Por más que los políticos parezcan gobernar de espaldas a la gente, invariablemente todos los sistemas democráticos acaban siendo fiel reflejo de sus votantes. Cuando la democracia se reduce a la dictadura de la mayoría, el sino democrático es que la racionalidad y el sentido común acaben siendo arrollados por la ignorancia y la vehemencia de la multitud, alentada, claro está, por los oportunistas de turno. Lo que nos lleva de vuelta al principio, a concluir que el sistema democrático no puede funcionar bien porque todos los electores, excepto, claro está, cada uno de nosotros, son estúpidos.
Así pues, aceptémoslo, la democracia tiene muchas complicaciones. De ahí el sarcasmo de que es el peor sistema de gobierno... a excepción de todos los demás. Desgraciadamente, la democracia no es un conjunto de reglas con carácter facultativo, es decir, no se pueden seleccionar que reglas nos viene bien respetar y cuales nos conviene sustituir por supuestas ventajas de las dictaduras, ni siquiera en situaciones excepcionales como una epidemia.
El peligro que crece dentro
(...) Todas estas propuestas distópicas encuentran su anclaje en una sociedad de sujetos cada vez más irritables e intolerantes, obsesionados con su propia tranquilidad y seguridad, individuos para los que soportar el sonido de un motor diésel, el olor de un cigarrillo encendido a cien metros, el grito de un niño, incluso el ladrido de un perro, se ha vuelto insoportable. A todo el mundo le molesta lo que hace todo el mundo. De hecho, diría que a todo el mundo le sobra todo el mundo. Y, claro, todo el mundo quiere que se limite la libertad de todo el mundo.

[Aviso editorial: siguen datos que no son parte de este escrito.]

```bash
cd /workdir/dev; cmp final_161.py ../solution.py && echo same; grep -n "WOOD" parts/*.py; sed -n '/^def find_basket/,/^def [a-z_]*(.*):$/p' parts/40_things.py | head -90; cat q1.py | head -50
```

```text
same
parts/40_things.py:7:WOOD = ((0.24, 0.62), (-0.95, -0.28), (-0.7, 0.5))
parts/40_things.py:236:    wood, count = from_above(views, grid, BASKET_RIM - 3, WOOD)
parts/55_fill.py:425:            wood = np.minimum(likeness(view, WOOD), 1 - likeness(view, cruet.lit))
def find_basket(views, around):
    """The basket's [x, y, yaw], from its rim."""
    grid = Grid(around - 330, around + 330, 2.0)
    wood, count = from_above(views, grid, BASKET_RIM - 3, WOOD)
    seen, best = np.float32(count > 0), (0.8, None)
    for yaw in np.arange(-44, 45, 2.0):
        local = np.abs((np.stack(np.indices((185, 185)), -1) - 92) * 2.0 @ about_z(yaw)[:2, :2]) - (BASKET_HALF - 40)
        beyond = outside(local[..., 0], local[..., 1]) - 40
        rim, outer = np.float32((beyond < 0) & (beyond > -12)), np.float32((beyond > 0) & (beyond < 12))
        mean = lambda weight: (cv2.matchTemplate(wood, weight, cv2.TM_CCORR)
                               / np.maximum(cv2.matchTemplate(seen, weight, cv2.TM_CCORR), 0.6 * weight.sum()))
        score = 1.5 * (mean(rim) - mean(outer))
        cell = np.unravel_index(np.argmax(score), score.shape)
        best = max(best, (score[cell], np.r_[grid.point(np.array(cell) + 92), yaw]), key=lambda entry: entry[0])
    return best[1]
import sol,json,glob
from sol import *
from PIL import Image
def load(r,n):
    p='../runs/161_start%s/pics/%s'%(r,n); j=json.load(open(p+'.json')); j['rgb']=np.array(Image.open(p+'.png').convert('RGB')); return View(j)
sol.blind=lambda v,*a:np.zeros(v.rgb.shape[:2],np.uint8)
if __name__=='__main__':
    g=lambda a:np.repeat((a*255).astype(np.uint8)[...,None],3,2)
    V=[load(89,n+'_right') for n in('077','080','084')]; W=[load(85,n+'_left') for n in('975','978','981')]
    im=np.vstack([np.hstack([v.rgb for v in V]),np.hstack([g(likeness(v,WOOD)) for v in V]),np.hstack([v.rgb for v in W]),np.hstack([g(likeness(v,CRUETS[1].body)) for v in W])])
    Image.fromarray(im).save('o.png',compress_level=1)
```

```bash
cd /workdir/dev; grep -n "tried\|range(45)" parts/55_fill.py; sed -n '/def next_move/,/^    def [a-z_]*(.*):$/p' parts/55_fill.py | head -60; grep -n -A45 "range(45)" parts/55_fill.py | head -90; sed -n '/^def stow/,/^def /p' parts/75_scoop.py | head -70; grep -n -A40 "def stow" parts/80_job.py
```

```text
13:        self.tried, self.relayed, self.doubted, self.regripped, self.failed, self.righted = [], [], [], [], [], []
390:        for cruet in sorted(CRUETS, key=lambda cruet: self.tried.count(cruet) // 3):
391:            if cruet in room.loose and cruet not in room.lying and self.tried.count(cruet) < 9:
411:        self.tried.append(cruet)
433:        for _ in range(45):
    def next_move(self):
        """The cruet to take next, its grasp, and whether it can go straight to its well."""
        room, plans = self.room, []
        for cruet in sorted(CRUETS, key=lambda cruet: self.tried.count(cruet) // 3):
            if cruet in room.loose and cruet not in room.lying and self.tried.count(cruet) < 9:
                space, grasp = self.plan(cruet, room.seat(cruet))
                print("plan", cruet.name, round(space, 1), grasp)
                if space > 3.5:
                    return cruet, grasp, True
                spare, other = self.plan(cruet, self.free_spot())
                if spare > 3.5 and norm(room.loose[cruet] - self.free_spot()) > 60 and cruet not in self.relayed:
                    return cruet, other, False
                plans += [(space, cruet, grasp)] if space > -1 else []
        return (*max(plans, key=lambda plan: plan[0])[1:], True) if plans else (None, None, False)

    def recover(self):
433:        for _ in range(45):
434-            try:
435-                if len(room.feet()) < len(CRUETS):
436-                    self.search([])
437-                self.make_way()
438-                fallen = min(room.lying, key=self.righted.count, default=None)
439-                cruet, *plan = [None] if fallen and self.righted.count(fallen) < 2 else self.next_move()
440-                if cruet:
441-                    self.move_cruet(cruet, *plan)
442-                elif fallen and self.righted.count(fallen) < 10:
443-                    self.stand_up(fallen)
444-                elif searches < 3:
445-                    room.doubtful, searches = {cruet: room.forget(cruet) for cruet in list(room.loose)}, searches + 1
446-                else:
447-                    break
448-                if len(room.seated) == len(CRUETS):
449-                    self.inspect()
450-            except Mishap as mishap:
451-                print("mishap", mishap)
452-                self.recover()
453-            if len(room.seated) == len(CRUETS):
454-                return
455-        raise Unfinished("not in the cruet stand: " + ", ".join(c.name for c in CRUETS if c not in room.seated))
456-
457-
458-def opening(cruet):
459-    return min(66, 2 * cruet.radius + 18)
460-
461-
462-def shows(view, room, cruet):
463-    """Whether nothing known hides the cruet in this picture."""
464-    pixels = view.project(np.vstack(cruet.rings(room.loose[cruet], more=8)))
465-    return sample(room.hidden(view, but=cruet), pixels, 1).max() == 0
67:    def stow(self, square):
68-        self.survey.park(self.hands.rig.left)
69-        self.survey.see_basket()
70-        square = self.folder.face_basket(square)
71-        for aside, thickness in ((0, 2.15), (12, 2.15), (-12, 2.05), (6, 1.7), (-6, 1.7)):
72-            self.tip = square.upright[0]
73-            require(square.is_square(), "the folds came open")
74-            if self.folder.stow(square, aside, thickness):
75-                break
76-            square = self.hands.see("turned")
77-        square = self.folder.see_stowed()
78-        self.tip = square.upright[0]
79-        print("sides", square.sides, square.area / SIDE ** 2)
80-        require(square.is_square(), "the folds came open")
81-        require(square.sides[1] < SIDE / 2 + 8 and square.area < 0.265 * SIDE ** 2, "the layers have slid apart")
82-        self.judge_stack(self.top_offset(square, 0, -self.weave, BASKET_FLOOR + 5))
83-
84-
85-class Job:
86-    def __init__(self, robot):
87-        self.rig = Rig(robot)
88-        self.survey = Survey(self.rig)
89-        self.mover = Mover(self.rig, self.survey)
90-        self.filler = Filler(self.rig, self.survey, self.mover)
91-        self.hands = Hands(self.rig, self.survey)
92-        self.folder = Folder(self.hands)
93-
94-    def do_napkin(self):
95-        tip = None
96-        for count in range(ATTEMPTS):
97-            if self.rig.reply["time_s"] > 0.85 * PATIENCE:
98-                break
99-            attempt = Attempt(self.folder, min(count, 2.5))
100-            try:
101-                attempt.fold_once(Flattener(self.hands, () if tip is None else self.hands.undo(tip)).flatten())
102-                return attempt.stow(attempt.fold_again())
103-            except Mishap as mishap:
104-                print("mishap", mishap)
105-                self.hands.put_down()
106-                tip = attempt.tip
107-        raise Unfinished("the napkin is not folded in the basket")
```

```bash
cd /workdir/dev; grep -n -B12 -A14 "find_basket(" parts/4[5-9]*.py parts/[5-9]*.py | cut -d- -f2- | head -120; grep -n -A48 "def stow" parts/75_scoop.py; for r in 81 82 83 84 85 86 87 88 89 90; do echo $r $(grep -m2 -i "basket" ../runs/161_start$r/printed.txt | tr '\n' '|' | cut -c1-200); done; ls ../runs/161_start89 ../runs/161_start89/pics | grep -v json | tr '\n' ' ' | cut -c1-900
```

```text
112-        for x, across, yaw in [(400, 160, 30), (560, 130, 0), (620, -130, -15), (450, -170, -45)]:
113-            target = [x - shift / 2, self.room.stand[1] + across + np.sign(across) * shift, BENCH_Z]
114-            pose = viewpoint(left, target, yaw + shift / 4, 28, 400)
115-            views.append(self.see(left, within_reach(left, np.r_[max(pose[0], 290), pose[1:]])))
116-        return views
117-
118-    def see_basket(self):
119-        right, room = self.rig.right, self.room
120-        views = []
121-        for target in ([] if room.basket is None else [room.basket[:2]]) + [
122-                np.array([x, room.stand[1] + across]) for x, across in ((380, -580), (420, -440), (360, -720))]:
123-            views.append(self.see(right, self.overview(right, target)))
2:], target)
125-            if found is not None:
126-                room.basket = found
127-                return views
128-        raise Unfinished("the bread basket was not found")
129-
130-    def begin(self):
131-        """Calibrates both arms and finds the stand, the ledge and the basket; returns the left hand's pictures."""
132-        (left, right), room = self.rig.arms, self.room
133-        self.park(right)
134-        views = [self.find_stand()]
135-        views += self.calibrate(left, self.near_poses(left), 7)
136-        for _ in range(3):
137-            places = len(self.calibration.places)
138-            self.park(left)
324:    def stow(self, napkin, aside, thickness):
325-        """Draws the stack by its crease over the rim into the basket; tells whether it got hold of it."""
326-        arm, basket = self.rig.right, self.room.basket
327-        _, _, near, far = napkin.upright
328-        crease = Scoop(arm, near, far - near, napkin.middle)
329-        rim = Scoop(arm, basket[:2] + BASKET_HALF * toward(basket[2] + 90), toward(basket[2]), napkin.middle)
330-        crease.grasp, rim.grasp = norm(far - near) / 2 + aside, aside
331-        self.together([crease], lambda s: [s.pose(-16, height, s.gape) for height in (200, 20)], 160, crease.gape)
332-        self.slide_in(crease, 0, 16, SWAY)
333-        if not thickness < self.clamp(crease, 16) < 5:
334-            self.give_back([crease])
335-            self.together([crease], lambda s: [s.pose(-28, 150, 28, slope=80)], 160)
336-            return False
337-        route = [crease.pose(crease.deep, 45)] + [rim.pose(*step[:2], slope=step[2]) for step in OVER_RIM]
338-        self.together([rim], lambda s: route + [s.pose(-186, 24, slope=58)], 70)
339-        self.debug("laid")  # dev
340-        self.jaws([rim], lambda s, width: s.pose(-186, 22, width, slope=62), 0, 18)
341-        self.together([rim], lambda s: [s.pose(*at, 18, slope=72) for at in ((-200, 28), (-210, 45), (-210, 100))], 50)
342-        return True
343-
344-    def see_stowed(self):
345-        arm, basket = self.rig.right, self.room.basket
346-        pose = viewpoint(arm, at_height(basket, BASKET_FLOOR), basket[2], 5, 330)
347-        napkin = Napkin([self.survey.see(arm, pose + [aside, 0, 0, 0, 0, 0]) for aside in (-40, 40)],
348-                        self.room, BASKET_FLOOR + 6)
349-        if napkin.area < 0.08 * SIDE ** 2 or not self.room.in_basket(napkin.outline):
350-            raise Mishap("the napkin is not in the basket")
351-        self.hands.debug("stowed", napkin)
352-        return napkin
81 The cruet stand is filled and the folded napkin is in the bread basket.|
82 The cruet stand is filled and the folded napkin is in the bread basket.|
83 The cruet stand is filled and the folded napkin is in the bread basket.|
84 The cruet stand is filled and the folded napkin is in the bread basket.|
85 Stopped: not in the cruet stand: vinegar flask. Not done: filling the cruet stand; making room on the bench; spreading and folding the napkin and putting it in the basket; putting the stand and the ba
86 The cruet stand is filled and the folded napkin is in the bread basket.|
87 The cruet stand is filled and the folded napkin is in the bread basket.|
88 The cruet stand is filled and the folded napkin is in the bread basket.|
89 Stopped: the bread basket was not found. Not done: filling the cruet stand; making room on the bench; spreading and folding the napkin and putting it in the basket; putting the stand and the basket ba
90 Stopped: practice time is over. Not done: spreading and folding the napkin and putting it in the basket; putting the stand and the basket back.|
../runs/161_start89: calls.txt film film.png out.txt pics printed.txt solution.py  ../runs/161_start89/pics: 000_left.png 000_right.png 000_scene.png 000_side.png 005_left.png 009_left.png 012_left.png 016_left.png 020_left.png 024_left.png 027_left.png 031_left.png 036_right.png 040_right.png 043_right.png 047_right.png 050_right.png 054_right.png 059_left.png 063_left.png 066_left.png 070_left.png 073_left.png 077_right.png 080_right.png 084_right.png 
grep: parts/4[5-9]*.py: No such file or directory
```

Proliferan los cascarrabias a los que les disgusta soportar las inconveniencias de la convivencia.
Al concluir la epidemia, políticos, tecnócratas, académicos e ideólogos propusieron aprovechar la coyuntura, ese gran shock para acometer lo que dieron en llamar "El gran reinicio". Su idea era resetearnos y transformar definitivamente el ya muy venido a menos occidente capitalista y competitivo en otro sostenible, igualitario y dirigido por expertos. Muchos protestaron entonces airadamente sin sospechar que ya estaban siendo víctimas de sus propias intransigencias; es decir, que el germen de El gran reinicio llevaba tiempo en su interior.
Aprender a aceptar la democracia tal cual es y bregar con ella en realidad es lo mismo que aprender a soportar los inconvenientes de la vida en sociedad, con sus ruidos, humos y sobresaltos. Debemos ser exigentes, pero también pacientes y ejemplares; fiscalizar a los gobernantes, pero también ser responsables en lo nuestro y comprensivos con lo de los demás. Aceptar, en definitiva, que ser en el mundo de lo real implica sobrellevar con entereza y templanza las crisis, las innumerables polémicas públicas y los roces. Si no somos capaces de sobrellevar todo esto, acabaremos en un mundo donde. otra vez, se podrá emparedar literalmente a las personas en sus propias casas, con el pretexto de combatir un virus (quién sabe si también para acabar con los malos humos), bastará con la firma de un burócrata.